The first hospital building was built in 1957 (firstly in the Karamunsing neighbourhood of the city) along the Old Tuaran Road, known as Jalan Tuaran Lama (next to the former site premises of the Radio Televisyen Malaysia branch headquarters building, which has since been demolished and vacated since 2011 for future developments, in which that area was also known to be the current sites for the upcoming Radio Sabah broadcasting museum as well as the newly completed permanent branch office building premises of the Jabatan Audit Negara, the hospital only moved to its permanent existing site in Kepayan Ridge sixteen years later in 1973, ten years after the formation of Malaysia), then followed by a second building in 1981, This reinforced concrete tower was found to be using unwashed sea sand as part of the concrete mix, which caused its structure to fail which leads into its demolition in 2009. The hospital was visited by the Queen in 1971 and currently it is being replaced with a new one the same year, in which it is still in use until the present era.

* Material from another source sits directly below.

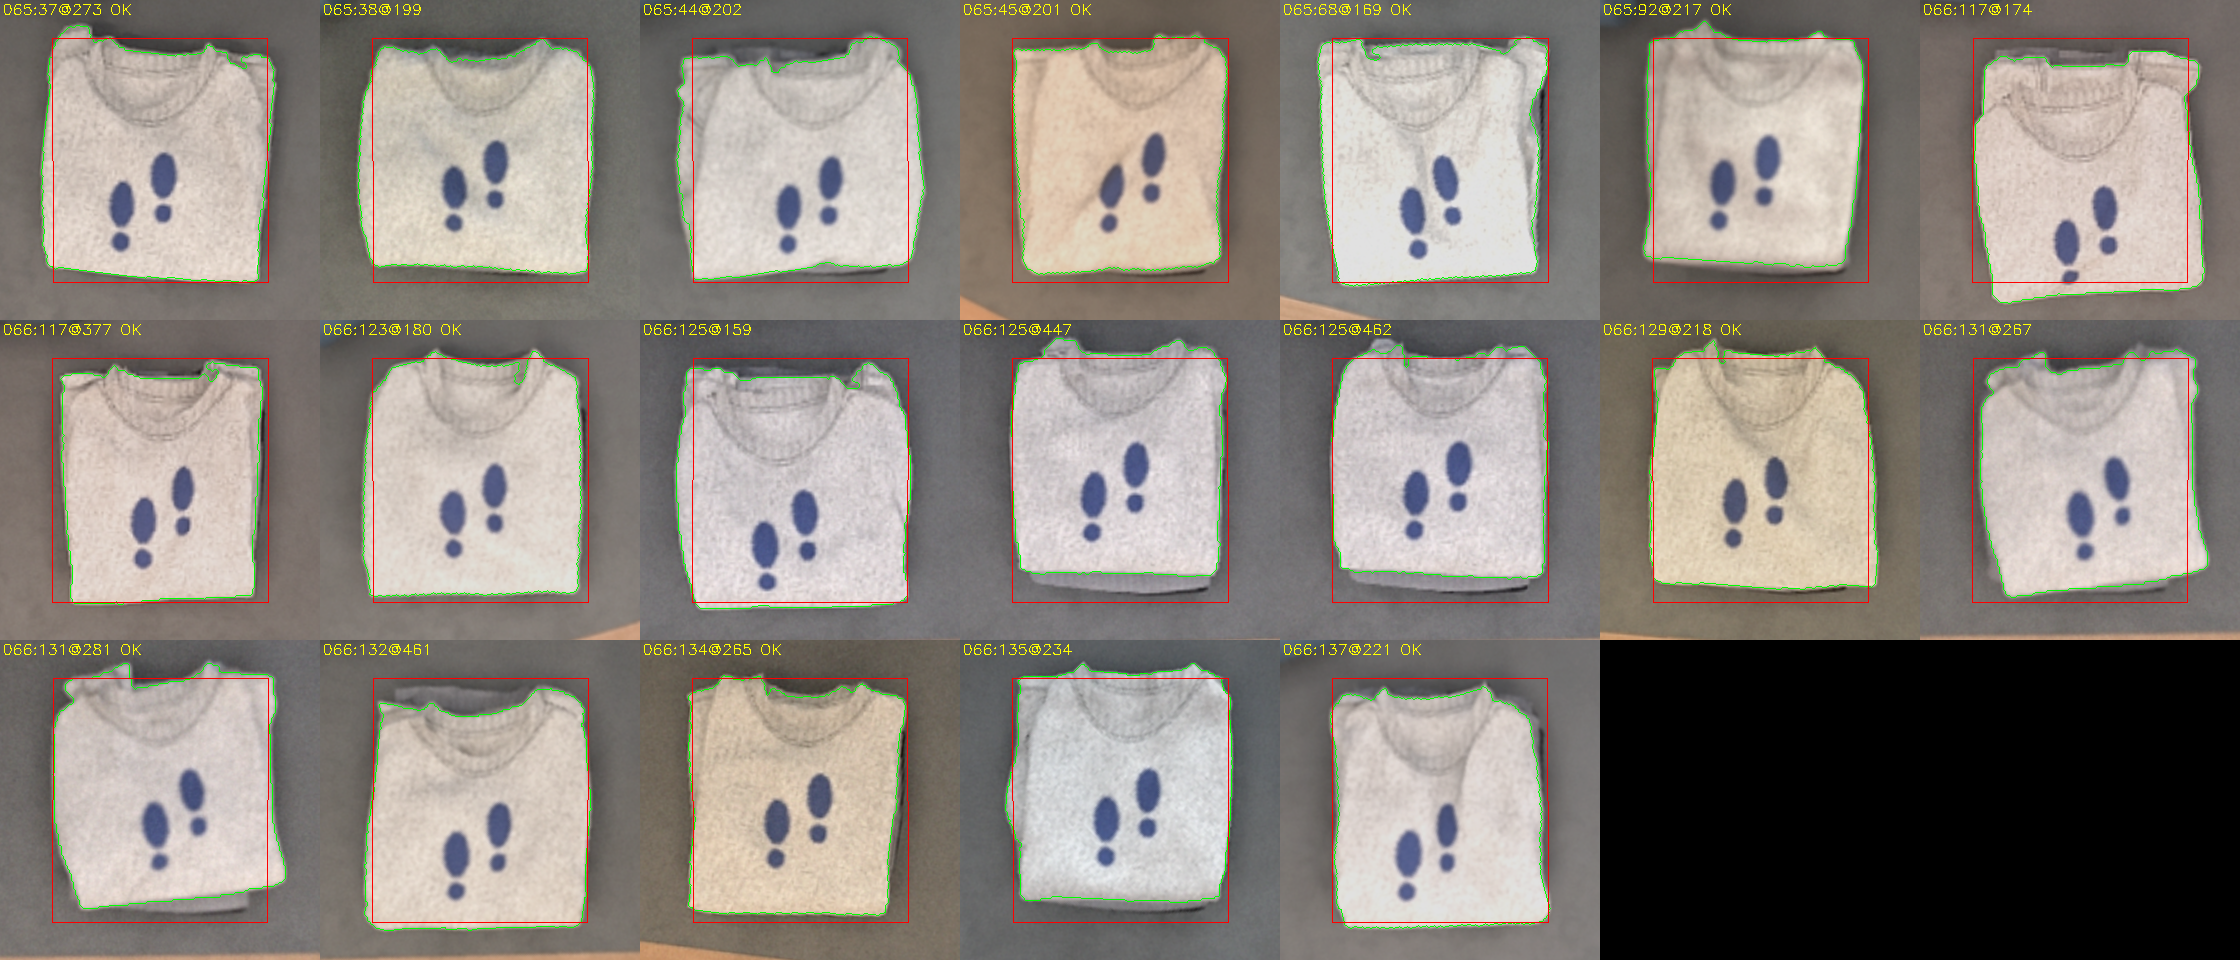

Prior to the demolishment of existing first building in 2009, the federal government purchased the former building premises of the Sabah Medical Centre (SMC) private hospital located in the Damai neighbourhood (now known as the KPJ Sabah Specialist Hospital, in which they have a permanent building just across the street nearby to the current QEH 2 premises since 2014), whereby it was renovated and being renamed as Queen Elizabeth Hospital II. The second building has since been maintained. Although the service for normal patients has been returned to the new first building located at the existing main hospital building premises in Kepayan Ridge, the second building that was located in Damai is mainly used now as a heart centre or a specialist hospital for cardiothoracic health-related services (but other health services are also provided in the second building).